How technology is lowering the cost of remittances

an origami bird made from a US dollar representing cross-border remittance payments
Image credit: Shutterstock

As more and more people become reliant on cross-border payments, technology is playing an important role in cutting costs. 

In 2011, the G20 announced it would be prioritising reducing the cost of remittances, aiming to bring the average cost of sending a £150 remittance below 3% by 2030 while also targeting no remittance corridor to cost more than 5%.

Since announcing these goals, cross-border transfers have become even more essential, with millions of people relying on remittances to support families, pay for education and cover living expenses.

Why are remittances so expensive?

Cross-border payments are more expensive than domestic transfers because funds pass through more financial institutions before reaching their destination. Each intermediary involved in the transaction can apply processing fees, foreign exchange markups or settlement charges.

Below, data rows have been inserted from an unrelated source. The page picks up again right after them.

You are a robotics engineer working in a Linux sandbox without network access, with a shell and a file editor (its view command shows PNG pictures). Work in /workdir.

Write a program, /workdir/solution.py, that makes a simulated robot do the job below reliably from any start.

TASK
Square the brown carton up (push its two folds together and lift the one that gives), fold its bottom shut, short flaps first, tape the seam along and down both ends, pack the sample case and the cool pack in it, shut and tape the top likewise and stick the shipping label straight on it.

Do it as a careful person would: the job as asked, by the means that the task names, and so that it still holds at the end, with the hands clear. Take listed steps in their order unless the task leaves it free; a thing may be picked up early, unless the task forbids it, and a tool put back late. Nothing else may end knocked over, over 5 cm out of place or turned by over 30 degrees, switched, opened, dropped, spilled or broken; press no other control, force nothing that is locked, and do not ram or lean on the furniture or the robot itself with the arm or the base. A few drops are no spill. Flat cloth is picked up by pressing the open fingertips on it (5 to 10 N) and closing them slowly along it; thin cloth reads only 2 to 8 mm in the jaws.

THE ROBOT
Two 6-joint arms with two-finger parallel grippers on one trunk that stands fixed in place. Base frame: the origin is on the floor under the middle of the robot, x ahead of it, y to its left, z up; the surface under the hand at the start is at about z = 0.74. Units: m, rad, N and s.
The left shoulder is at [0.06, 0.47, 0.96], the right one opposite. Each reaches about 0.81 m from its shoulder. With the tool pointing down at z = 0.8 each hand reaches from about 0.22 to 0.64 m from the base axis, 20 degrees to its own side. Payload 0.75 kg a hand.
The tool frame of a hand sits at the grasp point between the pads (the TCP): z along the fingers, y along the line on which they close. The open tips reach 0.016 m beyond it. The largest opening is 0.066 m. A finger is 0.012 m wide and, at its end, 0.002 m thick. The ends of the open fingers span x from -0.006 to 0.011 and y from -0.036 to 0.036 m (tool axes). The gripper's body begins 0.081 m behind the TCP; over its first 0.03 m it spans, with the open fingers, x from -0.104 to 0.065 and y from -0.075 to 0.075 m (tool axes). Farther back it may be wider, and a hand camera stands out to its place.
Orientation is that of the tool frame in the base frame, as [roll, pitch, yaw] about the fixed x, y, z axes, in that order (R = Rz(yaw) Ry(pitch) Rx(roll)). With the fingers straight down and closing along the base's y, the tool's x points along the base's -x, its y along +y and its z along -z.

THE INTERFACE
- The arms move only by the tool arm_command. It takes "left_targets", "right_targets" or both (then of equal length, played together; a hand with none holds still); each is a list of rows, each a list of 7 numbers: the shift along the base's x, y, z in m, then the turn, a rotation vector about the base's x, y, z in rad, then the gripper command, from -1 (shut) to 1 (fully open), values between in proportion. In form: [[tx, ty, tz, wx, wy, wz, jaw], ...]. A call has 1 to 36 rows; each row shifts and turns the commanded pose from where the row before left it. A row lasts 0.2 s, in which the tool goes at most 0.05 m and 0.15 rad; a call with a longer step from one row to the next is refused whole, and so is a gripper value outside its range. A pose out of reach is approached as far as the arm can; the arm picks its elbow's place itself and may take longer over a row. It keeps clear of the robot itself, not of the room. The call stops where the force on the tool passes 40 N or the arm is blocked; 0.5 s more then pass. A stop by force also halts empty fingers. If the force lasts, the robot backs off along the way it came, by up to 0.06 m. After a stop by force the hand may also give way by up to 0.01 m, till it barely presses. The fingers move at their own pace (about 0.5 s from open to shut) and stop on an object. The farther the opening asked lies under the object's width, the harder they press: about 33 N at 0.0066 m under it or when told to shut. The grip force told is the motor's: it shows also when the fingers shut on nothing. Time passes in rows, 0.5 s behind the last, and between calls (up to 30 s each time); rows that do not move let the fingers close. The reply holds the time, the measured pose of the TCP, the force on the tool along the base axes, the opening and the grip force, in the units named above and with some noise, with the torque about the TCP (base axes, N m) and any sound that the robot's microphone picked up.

A lot of remittance providers still rely on large physical agent networks, creating additional operating costs tied to staffing, compliance and cash handling.

Another reason for being so expensive is due to the compliance obligations because providers must conduct know-your-customer (KYC) checks, anti-money laundering (AML) screening and transaction monitoring across multiple jurisdictions.

In a bid to cut costs and improve these types of payments, companies and consumers are turning to technology for solutions.

Blockchain rails

Blockchain payments technology is commonly brought up when discussing cross-border payments in today’s world.

Traditional international transfers usually rely on correspondent banking networks, where payments move through several intermediary banks before reaching their destination. 

Blockchain-based payment rails reduce the need for intermediaries by allowing transactions to settle directly between participants on decentralised networks, which can lower network costs and improve settlement times.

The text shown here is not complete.